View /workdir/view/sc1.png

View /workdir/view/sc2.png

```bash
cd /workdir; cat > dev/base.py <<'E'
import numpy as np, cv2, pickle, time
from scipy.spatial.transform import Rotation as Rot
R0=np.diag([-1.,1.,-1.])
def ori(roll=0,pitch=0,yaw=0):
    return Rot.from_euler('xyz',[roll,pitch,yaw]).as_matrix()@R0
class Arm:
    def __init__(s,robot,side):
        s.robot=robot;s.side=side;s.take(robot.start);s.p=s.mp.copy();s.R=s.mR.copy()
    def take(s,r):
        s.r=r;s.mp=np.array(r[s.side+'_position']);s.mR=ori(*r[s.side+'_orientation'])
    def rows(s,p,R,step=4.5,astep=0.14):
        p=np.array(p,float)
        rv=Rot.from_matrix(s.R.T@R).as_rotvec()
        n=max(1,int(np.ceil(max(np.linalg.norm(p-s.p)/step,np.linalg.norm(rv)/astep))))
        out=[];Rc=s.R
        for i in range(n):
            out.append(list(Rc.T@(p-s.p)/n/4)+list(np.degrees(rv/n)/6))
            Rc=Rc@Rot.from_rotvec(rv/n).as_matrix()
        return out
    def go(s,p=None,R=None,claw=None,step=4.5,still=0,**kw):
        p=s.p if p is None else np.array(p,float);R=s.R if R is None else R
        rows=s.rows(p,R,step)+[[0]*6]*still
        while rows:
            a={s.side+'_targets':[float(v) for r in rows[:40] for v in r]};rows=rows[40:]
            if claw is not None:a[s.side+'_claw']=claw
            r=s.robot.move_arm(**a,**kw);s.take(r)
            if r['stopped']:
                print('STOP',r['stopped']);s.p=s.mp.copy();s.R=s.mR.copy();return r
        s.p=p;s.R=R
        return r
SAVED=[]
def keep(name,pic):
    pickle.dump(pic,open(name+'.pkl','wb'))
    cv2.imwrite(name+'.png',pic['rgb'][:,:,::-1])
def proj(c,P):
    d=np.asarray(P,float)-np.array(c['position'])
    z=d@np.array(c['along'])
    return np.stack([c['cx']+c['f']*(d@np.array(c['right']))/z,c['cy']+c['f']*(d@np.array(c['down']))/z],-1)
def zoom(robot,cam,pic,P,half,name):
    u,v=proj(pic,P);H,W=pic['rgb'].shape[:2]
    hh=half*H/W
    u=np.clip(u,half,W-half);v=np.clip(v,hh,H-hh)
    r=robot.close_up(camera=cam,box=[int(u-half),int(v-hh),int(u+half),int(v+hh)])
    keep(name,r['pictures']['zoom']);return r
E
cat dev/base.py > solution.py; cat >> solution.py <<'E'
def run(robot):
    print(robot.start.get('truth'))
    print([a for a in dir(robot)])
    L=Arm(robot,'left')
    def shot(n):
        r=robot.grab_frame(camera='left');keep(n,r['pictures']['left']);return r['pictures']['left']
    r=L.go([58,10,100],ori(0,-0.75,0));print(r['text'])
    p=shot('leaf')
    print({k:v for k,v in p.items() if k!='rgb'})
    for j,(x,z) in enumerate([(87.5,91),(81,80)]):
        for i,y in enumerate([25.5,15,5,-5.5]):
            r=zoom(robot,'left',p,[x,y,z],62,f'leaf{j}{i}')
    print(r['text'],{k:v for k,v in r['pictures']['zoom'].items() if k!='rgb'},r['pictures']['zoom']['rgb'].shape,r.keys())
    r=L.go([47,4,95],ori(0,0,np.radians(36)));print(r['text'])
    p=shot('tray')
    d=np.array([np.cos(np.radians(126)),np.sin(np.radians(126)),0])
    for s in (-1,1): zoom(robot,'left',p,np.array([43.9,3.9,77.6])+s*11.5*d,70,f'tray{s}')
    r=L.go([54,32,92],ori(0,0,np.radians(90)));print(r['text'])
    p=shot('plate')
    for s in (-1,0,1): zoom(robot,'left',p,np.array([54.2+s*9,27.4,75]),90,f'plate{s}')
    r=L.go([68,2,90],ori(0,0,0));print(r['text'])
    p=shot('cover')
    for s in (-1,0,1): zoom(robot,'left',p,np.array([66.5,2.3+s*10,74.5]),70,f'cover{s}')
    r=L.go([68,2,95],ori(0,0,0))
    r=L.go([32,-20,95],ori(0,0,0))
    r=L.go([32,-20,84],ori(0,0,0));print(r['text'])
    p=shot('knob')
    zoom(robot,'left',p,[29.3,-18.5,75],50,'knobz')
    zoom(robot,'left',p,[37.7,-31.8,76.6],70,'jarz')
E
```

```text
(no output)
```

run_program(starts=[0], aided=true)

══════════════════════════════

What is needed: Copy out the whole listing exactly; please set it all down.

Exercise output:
View /workdir/view/sc1.png

View /workdir/view/sc2.png

```bash
cd /workdir; cat > dev/base.py <<'E'
import numpy as np, cv2, pickle, time
from scipy.spatial.transform import Rotation as Rot
R0=np.diag([-1.,1.,-1.])
def ori(roll=0,pitch=0,yaw=0):
    return Rot.from_euler('xyz',[roll,pitch,yaw]).as_matrix()@R0
class Arm:
    def __init__(s,robot,side):
        s.robot=robot;s.side=side;s.take(robot.start);s.p=s.mp.copy();s.R=s.mR.copy()
    def take(s,r):
        s.r=r;s.mp=np.array(r[s.side+'_position']);s.mR=ori(*r[s.side+'_orientation'])
    def rows(s,p,R,step=4.5,astep=0.14):
        p=np.array(p,float)
        rv=Rot.from_matrix(s.R.T@R).as_rotvec()
        n=max(1,int(np.ceil(max(np.linalg.norm(p-s.p)/step,np.linalg.norm(rv)/astep))))
        out=[];Rc=s.R
        for i in range(n):
            out.append(list(Rc.T@(p-s.p)/n/4)+list(np.degrees(rv/n)/6))
            Rc=Rc@Rot.from_rotvec(rv/n).as_matrix()
        return out
    def go(s,p=None,R=None,claw=None,step=4.5,still=0,**kw):
        p=s.p if p is None else np.array(p,float);R=s.R if R is None else R
        rows=s.rows(p,R,step)+[[0]*6]*still
        while rows:
            a={s.side+'_targets':[float(v) for r in rows[:40] for v in r]};rows=rows[40:]
            if claw is not None:a[s.side+'_claw']=claw
            r=s.robot.move_arm(**a,**kw);s.take(r)
            if r['stopped']:
                print('STOP',r['stopped']);s.p=s.mp.copy();s.R=s.mR.copy();return r
        s.p=p;s.R=R
        return r
SAVED=[]
def keep(name,pic):
    pickle.dump(pic,open(name+'.pkl','wb'))
    cv2.imwrite(name+'.png',pic['rgb'][:,:,::-1])
def proj(c,P):
    d=np.asarray(P,float)-np.array(c['position'])
    z=d@np.array(c['along'])
    return np.stack([c['cx']+c['f']*(d@np.array(c['right']))/z,c['cy']+c['f']*(d@np.array(c['down']))/z],-1)
def zoom(robot,cam,pic,P,half,name):
    u,v=proj(pic,P);H,W=pic['rgb'].shape[:2]
    hh=half*H/W
    u=np.clip(u,half,W-half);v=np.clip(v,hh,H-hh)
    r=robot.close_up(camera=cam,box=[int(u-half),int(v-hh),int(u+half),int(v+hh)])
    keep(name,r['pictures']['zoom']);return r
E
cat dev/base.py > solution.py; cat >> solution.py <<'E'
def run(robot):
    print(robot.start.get('truth'))
    print([a for a in dir(robot)])
    L=Arm(robot,'left')
    def shot(n):
        r=robot.grab_frame(camera='left');keep(n,r['pictures']['left']);return r['pictures']['left']
    r=L.go([58,10,100],ori(0,-0.75,0));print(r['text'])
    p=shot('leaf')
    print({k:v for k,v in p.items() if k!='rgb'})
    for j,(x,z) in enumerate([(87.5,91),(81,80)]):
        for i,y in enumerate([25.5,15,5,-5.5]):
            r=zoom(robot,'left',p,[x,y,z],62,f'leaf{j}{i}')
    print(r['text'],{k:v for k,v in r['pictures']['zoom'].items() if k!='rgb'},r['pictures']['zoom']['rgb'].shape,r.keys())
    r=L.go([47,4,95],ori(0,0,np.radians(36)));print(r['text'])
    p=shot('tray')
    d=np.array([np.cos(np.radians(126)),np.sin(np.radians(126)),0])
    for s in (-1,1): zoom(robot,'left',p,np.array([43.9,3.9,77.6])+s*11.5*d,70,f'tray{s}')
    r=L.go([54,32,92],ori(0,0,np.radians(90)));print(r['text'])
    p=shot('plate')
    for s in (-1,0,1): zoom(robot,'left',p,np.array([54.2+s*9,27.4,75]),90,f'plate{s}')
    r=L.go([68,2,90],ori(0,0,0));print(r['text'])
    p=shot('cover')
    for s in (-1,0,1): zoom(robot,'left',p,np.array([66.5,2.3+s*10,74.5]),70,f'cover{s}')
    r=L.go([68,2,95],ori(0,0,0))
    r=L.go([32,-20,95],ori(0,0,0))
    r=L.go([32,-20,84],ori(0,0,0));print(r['text'])
    p=shot('knob')
    zoom(robot,'left',p,[29.3,-18.5,75],50,'knobz')
    zoom(robot,'left',p,[37.7,-31.8,76.6],70,'jarz')
E
```

```text
(no output)
```

run_program(starts=[0], aided=true)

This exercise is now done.